Like Pinkney, Jessica Norwood promotes out-of-the-box thinking. As founder of the Emerging Changemakers Network, she challenges our assumption of who a social change leader is and how change happens.
Founded in 2007 and reaching across the entire Deep South region, Emerging Changemakers recruits civic-minded individuals between the ages of 25 and 40 to receive training and connect with peers around community solutions. None of its 300 active members fits a particular professional profile; a banker or someone from the private sector brings as much to the table as does an activist or nonprofit professional. "It's about self-identifying as a changemaker, being a leader," says Norwood, an Alabama native. "Just show up and take us up on our offer to be a changemaker."

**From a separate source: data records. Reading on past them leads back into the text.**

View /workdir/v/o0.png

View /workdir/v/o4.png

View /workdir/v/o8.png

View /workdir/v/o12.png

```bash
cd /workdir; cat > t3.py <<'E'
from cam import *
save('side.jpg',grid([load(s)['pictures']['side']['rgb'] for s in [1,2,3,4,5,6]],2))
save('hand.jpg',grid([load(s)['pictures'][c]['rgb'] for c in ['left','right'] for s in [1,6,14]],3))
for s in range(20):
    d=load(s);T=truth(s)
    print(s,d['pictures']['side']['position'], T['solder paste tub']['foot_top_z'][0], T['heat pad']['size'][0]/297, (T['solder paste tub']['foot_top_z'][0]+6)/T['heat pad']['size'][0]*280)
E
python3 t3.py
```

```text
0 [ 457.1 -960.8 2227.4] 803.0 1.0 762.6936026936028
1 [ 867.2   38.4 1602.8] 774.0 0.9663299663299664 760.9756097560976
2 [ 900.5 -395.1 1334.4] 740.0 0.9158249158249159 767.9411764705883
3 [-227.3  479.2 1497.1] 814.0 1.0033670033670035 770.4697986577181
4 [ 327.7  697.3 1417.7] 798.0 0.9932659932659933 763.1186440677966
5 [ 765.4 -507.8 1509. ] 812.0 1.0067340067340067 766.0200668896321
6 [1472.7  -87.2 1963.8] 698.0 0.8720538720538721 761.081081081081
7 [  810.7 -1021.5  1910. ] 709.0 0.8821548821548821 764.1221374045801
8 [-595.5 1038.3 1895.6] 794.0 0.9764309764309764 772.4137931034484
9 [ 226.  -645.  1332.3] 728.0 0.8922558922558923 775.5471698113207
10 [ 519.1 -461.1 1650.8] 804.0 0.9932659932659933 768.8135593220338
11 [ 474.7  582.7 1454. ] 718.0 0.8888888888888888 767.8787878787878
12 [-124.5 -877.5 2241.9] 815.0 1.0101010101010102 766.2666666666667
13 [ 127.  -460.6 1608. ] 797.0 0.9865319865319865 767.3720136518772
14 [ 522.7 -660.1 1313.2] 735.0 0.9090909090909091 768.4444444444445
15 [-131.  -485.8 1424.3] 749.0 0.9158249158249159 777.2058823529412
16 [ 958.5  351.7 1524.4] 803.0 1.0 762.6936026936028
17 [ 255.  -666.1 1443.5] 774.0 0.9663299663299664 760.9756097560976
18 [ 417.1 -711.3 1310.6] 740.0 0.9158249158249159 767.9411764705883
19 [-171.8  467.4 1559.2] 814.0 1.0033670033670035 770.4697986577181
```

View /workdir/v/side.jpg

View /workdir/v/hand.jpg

The organization's genesis dates back to Hurricane Katrina, when like many others Norwood saw that no pipeline existed for social justice leaders. As someone well-versed in the spheres of politics and nonprofits, Norwood saw an opportunity for bringing emerging leaders together to address the vast disparities that immigrants and people of color in the region faced. (It was also around this common agenda that Norwood and Frontline's own Marcus Littles, another Alabama native, first connected.)
The most popular component of Emerging Changemakers is the annual Leadership Summit, which takes place in March. But the organization's work goes beyond training and networking, including an Impact Investing program launching this fall that Norwood is thrilled about. In partnership with the Ford Foundation, the pilot program will provide microfinance lending to residents in the Alabama Black Belt region.